Cartas · Comportamento · Relatos Pessoais · saúde mental · Sem categoria

Bebidas Alcoólicas + Remédios | Relato Pessoal

Nota: eu NÃO sou psiquiatra, nem especialista, e só tenho para compartilhar as minhas próprias experiências com o assunto, de mais ninguém. Estava evitando ao máximo falar sobre isso, pelas inúmeras interpretações erradas que podem acontecer, mas várias leitoras do VNEL me pediram esse relato. Então aqui está. Por favor, não me xinguem nos comentários. A intenção é boa.


Sempre gostei de bebidas alcoólicas. Aliás, sempre gostei de anestesias, remédios para indução do sono e etc. Gosto da sensação de estar meio fora de órbita, gosto do relaxamento, e não quero ficar justificando e enumerando o que me faz gostar, porque no fim das contas acho que simplesmente gosto porque gosto. Minha mãe diz que eu tenho tendência ao alcoolismo, mas nunca pensei o suficiente a respeito dessa hipótese. Eu só curto. E quando me descobri depressiva, em 2014, e comecei com os medicamentos ansiolíticos, me vi apaixonada por quase qualquer válvula de escape da realidade direta.

image1

Meu primeiro medicamento foi a Duloxetina, manipulado, receitado por um médico lixo. Tomei por pouco tempo, mas nesse pouco tempo fui a uma festa. Bebi, chorei, vomitei, surtei, briguei com toda a minha família quando cheguei em casa, saí batendo a porta e fui dormir na cama da minha avó, com ela, no apartamento de baixo. Era o começo do meu segundo ano na faculdade, e o primeiro havia sido regado a open-bar e happy hour sem que nada parecido chegasse sequer perto de acontecer. Foi, sim, meu primeiro porre durante a medicação, mas também foi meu primeiro porre deprimida e profundamente triste. Não sei até que ponto um ou outro fato foi responsável pela explosão, não sei se foi uma mistura dos dois.
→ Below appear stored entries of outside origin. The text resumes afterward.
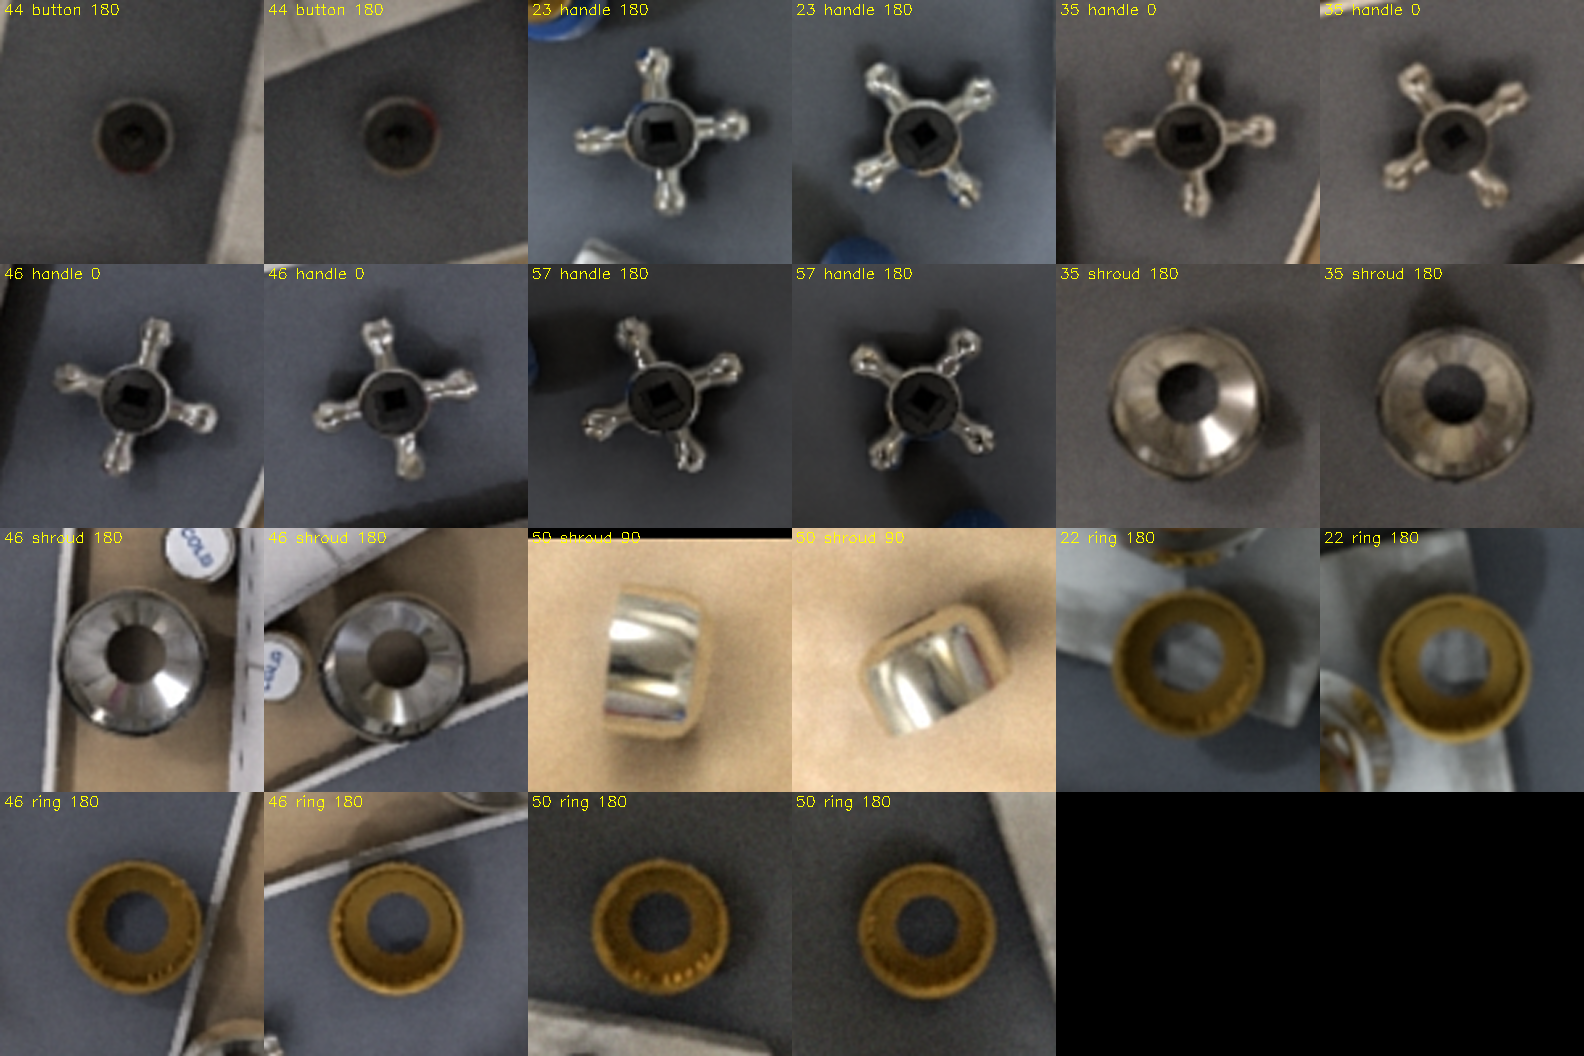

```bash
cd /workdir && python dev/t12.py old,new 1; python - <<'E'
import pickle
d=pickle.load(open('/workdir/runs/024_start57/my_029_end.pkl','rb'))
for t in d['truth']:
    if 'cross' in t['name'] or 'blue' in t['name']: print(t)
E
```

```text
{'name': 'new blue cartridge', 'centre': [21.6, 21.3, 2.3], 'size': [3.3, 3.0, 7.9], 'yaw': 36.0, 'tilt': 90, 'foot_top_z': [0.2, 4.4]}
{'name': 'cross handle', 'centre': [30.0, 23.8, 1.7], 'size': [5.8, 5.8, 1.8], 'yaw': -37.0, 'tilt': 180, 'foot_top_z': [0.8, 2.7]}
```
O álcool no organismo, sozinho, já é capaz de externar e aumentar sensações mais íntimas, então creio que eu podia ter me alterado daquela forma, naquele momento de dor, mesmo sem o medicamento. Mas três dos psiquiatras que visitei em dois anos e meio me disseram para não misturar a bebida e o remédio, e não posso ignorar essa possibilidade.

Fiquei um tempo fazendo apenas terapia, depois dessa noite fatídica. E bebendo, achando que não necessariamente eu precisava de remédios para a depressão, talvez até fingindo que eu não estava doente. Mas a bebida, do começo de tudo de ruim em diante, me trouxe vários momentos ruins, inclusive nos períodos sem remédio. Então acho, sim, que várias “bads” foram porque eu misturei a bebida alcoólica a um coração e a uma mente que queriam gritar, chutar, chorar, correr, virar de ponta-cabeça, viajar pra outro planeta e passar umas férias lá. Eu queria me livrar da dor, e o álcool trazia esse desejo à tona de forma levemente descontrolada.

Em momentos de mais calma, eu bebi e foi tranquilo. Às vezes tinha alguma paranóia leve, pedia desculpas cinco vezes por ter esbarrado em alguém, por exemplo. Em alguns momentos, mesmo em depressão, foi okay, foi bom.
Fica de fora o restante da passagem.